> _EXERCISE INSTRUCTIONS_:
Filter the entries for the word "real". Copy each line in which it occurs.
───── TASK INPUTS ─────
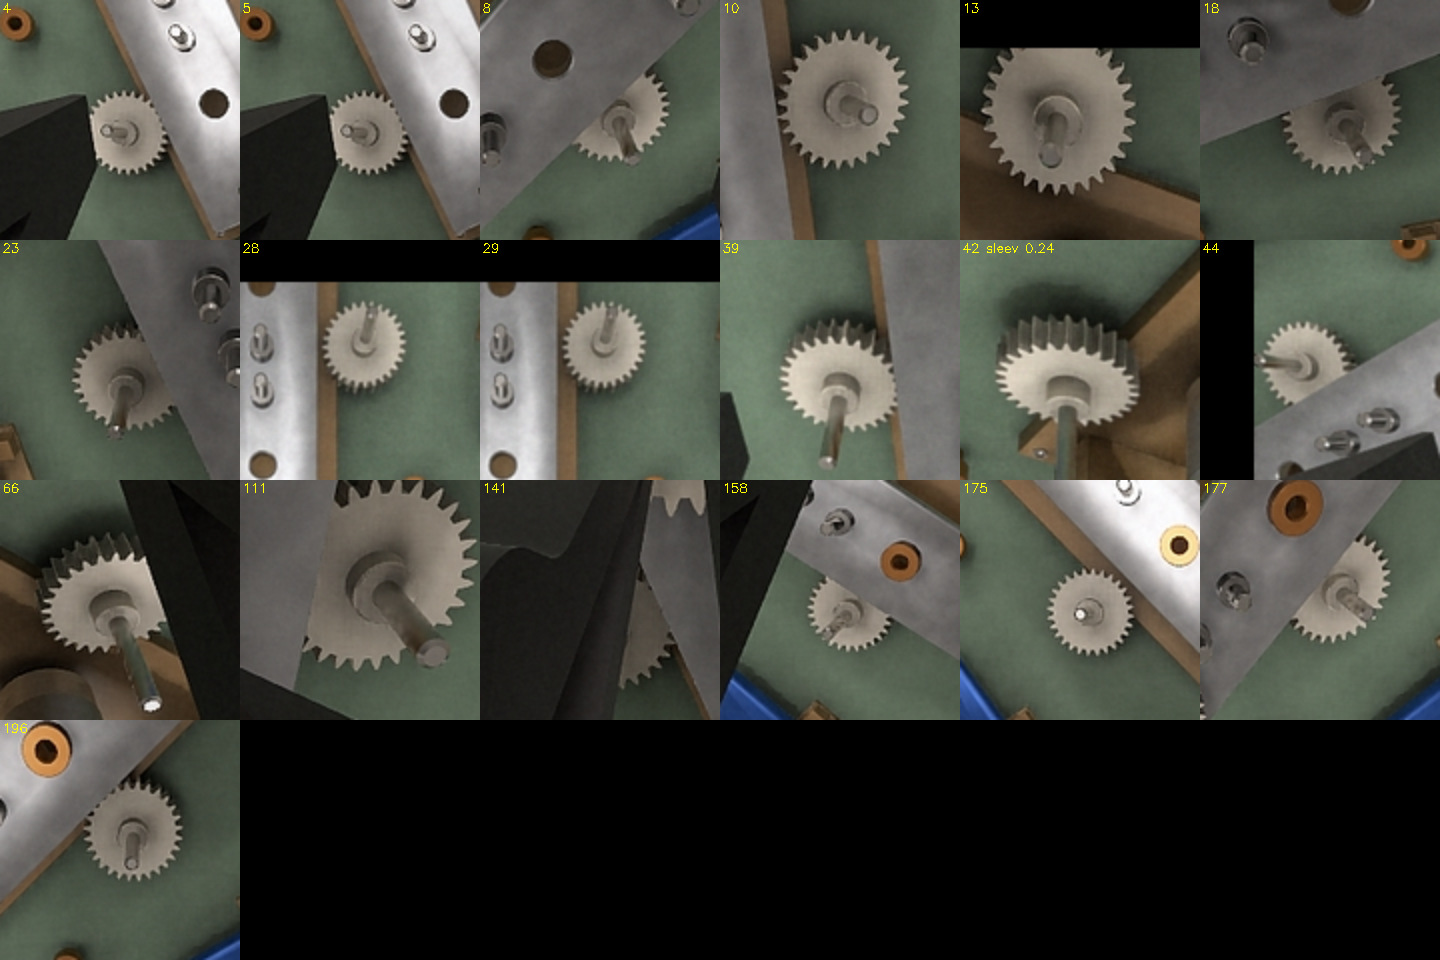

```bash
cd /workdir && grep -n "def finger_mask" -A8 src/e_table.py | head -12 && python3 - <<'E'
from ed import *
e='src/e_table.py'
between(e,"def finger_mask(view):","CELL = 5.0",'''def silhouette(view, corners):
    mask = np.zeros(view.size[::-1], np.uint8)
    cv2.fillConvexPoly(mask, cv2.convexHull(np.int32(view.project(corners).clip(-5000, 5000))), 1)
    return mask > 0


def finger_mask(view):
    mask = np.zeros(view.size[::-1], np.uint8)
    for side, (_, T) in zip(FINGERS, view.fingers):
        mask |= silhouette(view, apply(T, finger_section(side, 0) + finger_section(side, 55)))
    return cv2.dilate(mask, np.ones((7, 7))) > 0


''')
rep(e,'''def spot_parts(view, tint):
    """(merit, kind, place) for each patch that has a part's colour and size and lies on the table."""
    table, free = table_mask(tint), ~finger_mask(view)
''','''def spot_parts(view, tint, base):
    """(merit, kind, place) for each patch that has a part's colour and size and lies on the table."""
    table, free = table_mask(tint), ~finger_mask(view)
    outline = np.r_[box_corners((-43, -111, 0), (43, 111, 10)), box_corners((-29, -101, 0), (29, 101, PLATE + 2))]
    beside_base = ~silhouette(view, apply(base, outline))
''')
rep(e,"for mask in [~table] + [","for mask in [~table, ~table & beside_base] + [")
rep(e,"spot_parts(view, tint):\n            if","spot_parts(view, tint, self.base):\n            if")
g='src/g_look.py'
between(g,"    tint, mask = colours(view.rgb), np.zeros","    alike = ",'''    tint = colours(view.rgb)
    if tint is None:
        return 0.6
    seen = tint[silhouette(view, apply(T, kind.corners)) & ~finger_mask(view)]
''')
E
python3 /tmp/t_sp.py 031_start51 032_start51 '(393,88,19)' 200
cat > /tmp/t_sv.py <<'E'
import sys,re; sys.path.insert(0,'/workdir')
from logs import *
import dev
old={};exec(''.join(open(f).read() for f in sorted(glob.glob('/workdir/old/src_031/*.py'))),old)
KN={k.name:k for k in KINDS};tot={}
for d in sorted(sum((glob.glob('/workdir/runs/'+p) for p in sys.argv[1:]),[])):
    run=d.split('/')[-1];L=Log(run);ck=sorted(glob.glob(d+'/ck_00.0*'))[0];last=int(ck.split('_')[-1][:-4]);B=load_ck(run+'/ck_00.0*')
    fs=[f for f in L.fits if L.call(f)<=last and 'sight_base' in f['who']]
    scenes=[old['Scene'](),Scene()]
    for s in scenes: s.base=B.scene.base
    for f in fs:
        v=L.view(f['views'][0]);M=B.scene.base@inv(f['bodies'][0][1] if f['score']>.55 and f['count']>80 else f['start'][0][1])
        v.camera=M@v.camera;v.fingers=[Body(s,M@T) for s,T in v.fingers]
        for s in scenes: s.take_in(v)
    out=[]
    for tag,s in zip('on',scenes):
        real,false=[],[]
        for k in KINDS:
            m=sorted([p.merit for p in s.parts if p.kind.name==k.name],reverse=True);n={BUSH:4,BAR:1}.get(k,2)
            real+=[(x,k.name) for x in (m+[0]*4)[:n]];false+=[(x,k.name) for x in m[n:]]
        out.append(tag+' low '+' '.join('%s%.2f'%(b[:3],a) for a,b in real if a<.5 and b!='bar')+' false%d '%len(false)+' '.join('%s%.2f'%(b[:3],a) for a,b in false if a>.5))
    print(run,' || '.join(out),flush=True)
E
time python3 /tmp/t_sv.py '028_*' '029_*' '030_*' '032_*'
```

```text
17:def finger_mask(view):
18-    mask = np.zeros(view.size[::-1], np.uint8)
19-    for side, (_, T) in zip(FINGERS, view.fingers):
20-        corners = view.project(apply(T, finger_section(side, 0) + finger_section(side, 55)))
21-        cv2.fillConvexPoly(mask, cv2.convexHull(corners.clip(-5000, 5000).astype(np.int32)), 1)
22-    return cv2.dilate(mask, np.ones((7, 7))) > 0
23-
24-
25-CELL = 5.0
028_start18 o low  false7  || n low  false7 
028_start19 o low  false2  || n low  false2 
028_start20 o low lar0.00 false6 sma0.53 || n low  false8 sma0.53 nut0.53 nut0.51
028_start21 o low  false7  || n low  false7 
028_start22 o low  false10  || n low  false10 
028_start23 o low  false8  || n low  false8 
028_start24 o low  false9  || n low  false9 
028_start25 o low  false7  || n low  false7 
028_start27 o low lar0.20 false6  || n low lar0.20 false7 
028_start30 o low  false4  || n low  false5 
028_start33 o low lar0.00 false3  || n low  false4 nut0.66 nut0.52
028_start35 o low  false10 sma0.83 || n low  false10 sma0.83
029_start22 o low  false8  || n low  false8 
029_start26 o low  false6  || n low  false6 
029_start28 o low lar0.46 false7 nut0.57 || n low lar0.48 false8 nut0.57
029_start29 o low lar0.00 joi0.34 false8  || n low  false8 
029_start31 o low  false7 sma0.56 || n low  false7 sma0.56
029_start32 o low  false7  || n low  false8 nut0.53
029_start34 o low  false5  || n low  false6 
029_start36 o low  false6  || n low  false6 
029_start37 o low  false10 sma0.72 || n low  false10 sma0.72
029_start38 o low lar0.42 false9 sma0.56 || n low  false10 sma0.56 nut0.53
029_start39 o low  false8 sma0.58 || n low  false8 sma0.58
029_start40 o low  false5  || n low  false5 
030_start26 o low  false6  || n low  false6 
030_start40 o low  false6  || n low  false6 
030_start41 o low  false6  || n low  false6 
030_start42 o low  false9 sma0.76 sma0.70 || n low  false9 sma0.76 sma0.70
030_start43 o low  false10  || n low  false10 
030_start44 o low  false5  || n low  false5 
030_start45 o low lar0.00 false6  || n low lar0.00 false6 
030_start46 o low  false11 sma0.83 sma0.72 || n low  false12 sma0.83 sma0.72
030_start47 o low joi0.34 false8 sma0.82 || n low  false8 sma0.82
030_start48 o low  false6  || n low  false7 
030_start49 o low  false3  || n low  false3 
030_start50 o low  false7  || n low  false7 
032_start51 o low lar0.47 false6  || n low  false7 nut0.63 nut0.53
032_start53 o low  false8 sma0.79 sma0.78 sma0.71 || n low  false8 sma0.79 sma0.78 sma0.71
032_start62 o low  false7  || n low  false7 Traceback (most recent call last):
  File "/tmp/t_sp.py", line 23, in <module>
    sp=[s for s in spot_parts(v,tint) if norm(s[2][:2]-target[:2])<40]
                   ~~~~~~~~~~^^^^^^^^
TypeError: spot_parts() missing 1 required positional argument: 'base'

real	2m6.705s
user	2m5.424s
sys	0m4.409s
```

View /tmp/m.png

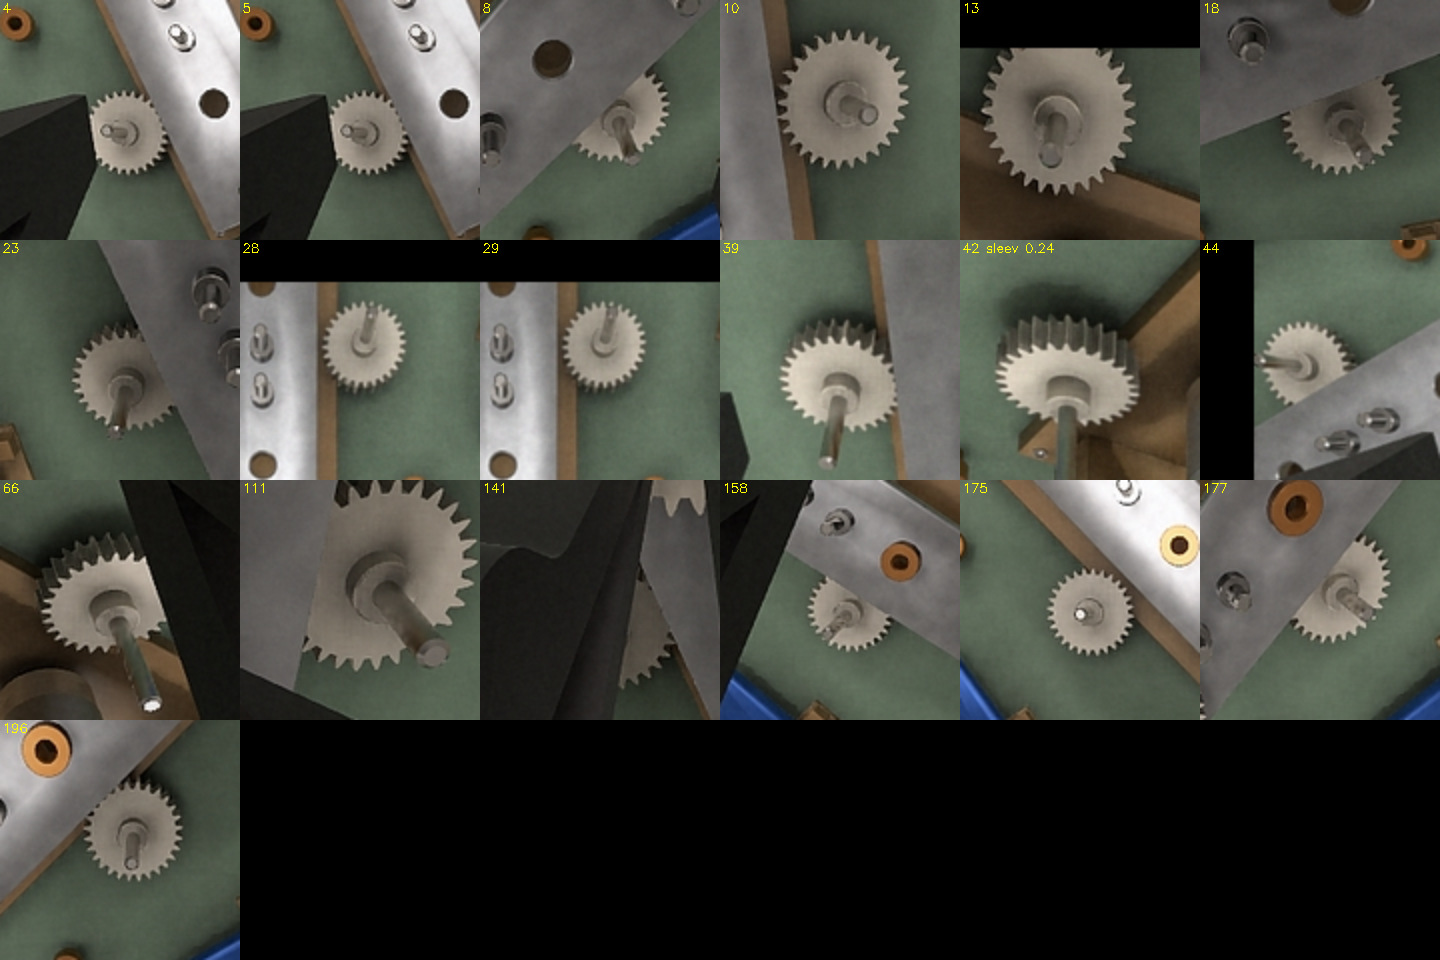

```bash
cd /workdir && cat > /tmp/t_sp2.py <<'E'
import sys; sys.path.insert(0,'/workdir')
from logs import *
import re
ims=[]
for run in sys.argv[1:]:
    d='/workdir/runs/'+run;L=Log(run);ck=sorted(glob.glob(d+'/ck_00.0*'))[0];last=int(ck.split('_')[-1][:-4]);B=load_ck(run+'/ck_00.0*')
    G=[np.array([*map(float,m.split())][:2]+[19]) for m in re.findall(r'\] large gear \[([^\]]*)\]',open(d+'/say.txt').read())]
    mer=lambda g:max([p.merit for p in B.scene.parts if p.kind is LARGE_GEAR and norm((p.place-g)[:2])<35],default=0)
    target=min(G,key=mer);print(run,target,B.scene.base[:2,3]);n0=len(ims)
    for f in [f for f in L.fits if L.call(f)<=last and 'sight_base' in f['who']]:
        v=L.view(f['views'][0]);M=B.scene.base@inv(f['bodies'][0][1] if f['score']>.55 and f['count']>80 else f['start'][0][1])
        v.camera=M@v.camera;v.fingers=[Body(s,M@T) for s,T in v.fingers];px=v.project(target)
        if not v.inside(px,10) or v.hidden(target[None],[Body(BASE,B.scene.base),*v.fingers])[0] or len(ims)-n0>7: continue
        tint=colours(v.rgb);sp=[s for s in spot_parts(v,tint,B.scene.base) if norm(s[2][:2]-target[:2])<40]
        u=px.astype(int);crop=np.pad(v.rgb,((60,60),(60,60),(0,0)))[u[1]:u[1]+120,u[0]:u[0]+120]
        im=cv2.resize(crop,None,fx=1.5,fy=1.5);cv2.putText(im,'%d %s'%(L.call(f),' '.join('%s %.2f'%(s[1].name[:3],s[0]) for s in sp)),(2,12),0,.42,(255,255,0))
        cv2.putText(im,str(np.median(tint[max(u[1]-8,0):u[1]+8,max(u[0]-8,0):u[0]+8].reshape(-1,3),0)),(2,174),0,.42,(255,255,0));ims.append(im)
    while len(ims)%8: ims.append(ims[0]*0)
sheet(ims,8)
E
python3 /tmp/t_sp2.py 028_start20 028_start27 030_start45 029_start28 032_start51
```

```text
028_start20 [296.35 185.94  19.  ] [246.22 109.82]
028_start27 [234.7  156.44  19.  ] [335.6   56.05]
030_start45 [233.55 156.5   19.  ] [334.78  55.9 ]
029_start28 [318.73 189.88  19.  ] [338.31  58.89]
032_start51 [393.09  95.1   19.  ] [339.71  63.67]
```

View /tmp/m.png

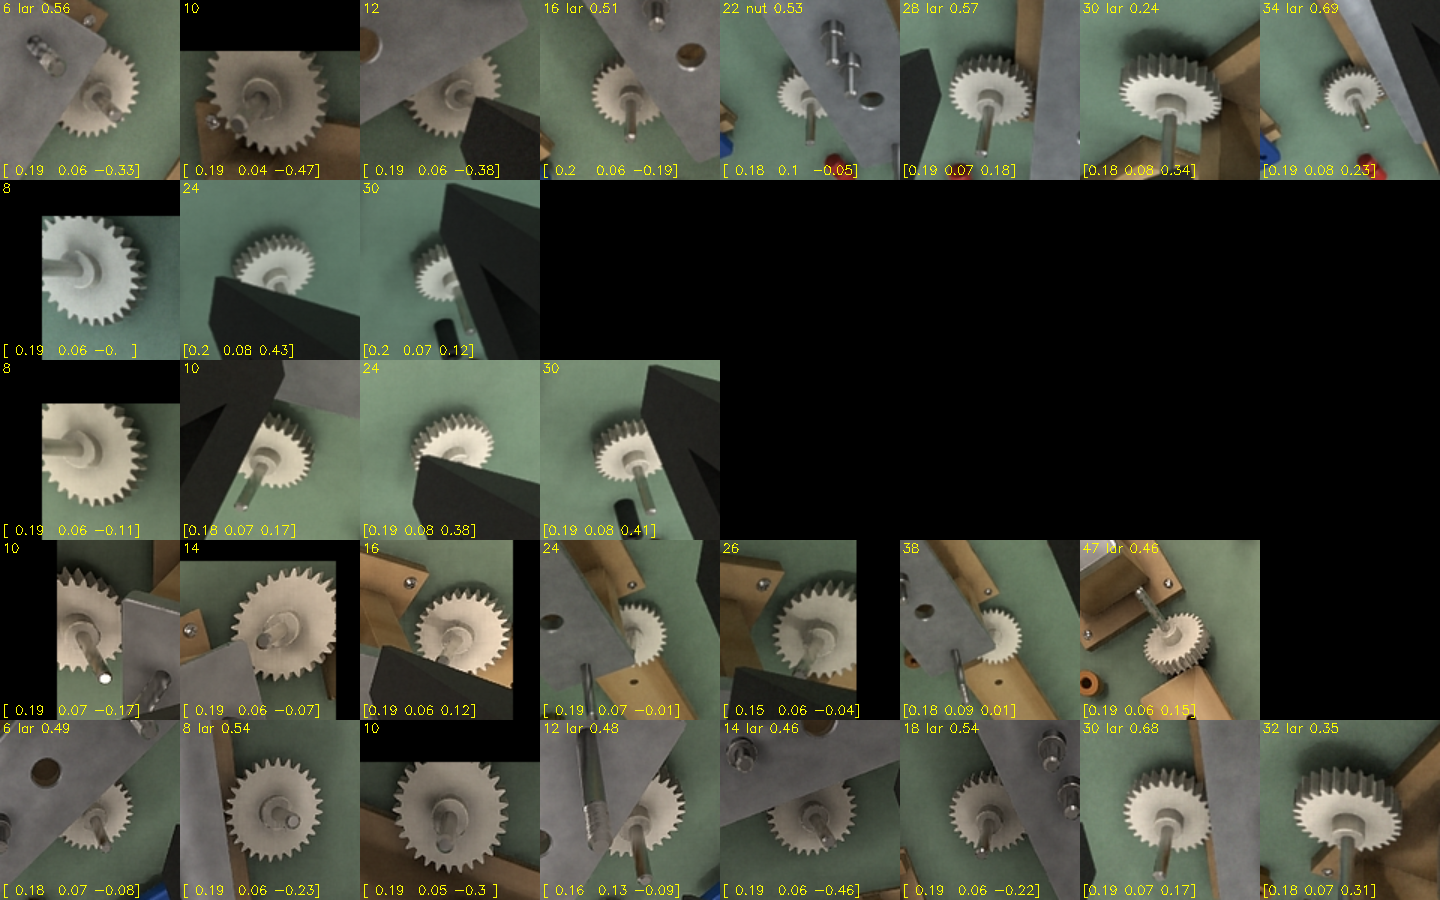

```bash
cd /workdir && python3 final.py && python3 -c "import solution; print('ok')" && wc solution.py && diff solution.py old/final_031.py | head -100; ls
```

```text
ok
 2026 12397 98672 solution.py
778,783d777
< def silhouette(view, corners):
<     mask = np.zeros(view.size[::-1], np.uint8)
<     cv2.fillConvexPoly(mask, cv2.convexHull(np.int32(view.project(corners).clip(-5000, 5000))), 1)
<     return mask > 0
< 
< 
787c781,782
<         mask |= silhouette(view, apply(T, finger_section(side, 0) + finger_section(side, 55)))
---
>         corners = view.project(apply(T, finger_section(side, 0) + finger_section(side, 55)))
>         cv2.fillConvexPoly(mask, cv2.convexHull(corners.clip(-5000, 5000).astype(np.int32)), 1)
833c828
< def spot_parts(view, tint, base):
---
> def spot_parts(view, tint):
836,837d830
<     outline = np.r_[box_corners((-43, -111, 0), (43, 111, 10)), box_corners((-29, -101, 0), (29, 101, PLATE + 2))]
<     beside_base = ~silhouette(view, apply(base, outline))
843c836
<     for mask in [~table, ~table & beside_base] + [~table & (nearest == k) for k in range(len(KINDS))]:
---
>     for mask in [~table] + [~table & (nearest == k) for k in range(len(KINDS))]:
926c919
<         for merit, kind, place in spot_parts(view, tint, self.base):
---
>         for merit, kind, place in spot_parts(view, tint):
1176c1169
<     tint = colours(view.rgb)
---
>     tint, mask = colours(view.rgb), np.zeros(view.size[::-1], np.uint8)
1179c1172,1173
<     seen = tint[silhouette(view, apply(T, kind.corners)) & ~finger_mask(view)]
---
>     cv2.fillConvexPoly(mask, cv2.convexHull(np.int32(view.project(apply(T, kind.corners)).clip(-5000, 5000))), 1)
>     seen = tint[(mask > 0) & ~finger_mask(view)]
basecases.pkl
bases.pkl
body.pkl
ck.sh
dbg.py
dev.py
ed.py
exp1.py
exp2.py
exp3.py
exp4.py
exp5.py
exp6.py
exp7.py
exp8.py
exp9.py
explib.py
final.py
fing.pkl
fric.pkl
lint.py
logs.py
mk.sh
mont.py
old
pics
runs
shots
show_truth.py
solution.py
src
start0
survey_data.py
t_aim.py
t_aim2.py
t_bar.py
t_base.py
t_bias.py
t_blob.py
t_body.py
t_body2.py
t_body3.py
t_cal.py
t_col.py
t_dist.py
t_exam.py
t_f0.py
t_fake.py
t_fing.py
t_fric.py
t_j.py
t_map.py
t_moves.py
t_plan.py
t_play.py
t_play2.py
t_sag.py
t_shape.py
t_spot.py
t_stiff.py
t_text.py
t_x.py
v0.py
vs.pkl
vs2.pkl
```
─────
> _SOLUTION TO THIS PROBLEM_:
        real,false=[],[]
            real+=[(x,k.name) for x in (m+[0]*4)[:n]];false+=[(x,k.name) for x in m[n:]]
        out.append(tag+' low '+' '.join('%s%.2f'%(b[:3],a) for a,b in real if a<.5 and b!='bar')+' false%d '%len(false)+' '.join('%s%.2f'%(b[:3],a) for a,b in false if a>.5))
real	2m6.705s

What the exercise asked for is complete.